И начал Рождественскую икону митрополит Симон с того, что лёгкой лаской орисовал поверху очертания куполов Успенского и Благовещенского соборов Кремля. Посадил белоснежного голубя с распростёртыми крыльями. Задумался о двуглавом орле...
В сей миг явился иподьякон Андрей и сообщил, что великий государь Иоанн Васильевич просит митрополита прийти к нему.
— Велено даже передать, что очень просит, — добавил вестник.
— Ох, беда! — проворчал Симон, в неудовольствии откладывая кисть. Вся, икона так и стояла перед глазами, казалось, в два-три часа можно будет её закончить, рука летела на крыльях, горя желанием перенести на доску то, что уже есть в мысленных очах Симона. И зачем он только подумал о двуглавом орле!..
Сейчас, после Всенощной, разговления, недолгого утреннего сна, литургии и Причастия, самое время было для иконописи, но нет — понадобился Державному, поди ж ты!
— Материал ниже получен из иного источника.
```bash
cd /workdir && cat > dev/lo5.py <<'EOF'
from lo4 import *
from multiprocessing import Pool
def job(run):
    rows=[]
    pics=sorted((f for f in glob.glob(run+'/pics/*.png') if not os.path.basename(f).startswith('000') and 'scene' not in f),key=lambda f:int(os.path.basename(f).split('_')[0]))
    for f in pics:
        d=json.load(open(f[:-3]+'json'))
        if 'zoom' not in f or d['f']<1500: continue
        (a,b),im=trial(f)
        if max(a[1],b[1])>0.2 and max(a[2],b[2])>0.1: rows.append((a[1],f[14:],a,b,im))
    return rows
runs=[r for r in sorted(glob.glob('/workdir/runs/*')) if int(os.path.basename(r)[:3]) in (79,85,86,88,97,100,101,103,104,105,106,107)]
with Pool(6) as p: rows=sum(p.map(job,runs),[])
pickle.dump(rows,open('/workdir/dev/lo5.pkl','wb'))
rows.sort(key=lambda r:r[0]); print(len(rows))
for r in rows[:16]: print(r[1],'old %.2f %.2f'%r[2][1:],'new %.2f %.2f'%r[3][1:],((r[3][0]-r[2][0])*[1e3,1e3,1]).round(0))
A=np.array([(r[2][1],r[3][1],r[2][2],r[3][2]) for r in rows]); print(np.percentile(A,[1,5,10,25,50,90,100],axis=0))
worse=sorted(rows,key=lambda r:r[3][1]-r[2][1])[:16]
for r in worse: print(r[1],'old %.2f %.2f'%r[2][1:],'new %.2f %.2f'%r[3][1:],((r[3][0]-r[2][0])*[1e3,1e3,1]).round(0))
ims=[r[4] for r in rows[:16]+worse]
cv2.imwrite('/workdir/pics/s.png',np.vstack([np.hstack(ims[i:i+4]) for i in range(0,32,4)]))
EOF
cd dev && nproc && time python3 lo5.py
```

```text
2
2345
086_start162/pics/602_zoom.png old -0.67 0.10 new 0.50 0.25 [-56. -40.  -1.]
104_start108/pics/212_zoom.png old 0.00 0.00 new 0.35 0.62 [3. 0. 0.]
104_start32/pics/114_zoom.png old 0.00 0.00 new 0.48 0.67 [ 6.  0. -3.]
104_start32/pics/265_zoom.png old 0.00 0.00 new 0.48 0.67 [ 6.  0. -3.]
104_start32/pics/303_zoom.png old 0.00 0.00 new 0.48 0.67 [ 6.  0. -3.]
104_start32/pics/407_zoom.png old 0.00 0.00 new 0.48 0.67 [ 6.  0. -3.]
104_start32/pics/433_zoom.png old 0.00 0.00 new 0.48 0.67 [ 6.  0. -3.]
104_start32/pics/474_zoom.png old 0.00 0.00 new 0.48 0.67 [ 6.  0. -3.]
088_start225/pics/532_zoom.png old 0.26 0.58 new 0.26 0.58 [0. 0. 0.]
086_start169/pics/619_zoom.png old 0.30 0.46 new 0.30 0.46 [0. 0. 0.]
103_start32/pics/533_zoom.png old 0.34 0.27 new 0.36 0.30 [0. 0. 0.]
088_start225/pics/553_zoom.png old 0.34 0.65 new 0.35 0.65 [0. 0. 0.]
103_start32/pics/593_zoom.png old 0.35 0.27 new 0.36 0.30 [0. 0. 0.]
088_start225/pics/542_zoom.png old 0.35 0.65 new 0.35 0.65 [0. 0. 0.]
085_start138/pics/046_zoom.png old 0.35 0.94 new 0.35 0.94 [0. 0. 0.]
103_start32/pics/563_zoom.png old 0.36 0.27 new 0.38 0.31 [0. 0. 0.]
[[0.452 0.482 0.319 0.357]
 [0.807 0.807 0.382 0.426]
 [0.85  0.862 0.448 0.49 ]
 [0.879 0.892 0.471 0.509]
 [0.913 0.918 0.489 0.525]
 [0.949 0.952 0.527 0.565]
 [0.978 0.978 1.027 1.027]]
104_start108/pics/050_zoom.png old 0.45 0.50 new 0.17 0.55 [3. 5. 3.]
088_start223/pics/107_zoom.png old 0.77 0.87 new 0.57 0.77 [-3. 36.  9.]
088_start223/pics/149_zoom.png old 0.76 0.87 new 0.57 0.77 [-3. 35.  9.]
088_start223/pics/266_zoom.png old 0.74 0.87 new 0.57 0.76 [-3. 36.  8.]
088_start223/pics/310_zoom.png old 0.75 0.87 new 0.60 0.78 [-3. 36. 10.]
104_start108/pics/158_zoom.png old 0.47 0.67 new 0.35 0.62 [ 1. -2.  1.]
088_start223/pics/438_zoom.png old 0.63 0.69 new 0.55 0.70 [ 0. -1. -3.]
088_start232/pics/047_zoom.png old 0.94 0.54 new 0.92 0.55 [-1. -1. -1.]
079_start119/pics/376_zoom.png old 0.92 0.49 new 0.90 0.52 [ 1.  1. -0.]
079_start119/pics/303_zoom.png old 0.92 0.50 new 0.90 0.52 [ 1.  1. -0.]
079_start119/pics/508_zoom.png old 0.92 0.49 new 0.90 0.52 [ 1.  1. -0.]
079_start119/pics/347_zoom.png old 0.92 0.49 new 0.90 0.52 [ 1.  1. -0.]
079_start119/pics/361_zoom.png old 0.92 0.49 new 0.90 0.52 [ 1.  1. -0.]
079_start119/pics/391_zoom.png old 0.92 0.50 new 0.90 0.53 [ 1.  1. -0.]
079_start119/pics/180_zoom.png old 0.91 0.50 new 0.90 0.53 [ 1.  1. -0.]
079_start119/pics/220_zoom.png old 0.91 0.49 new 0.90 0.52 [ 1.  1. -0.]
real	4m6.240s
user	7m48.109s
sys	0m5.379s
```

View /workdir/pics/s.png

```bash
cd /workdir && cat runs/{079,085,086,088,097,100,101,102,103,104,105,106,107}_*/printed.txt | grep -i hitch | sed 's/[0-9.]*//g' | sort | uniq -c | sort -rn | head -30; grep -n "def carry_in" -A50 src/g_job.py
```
Пришлось снова облачаться в саккос, который не всегда был приятен Симону, особенно в таких, не торжественных, случаях. Но не идти же к государю всея Руси в подризнике. Грешным делом митрополит даже проворчал о Фотии, привёзшем сей вид церковного облачения на Русь сто лет назад из Греции:
— Угораздило же тебя, отче, занести нам сию хламиду!
На одно переодевание добрых полчаса ушло, за это время он бы всю Богородицу в общих чертах написал, кроме лика, конечно. Поверх саккоса с малым омофором Симон надел и мантию, голову покрыл клобуком и, опираясь на жезл, отправился к Державному, в последний раз с тоской взглянув на едва-едва начатую работу.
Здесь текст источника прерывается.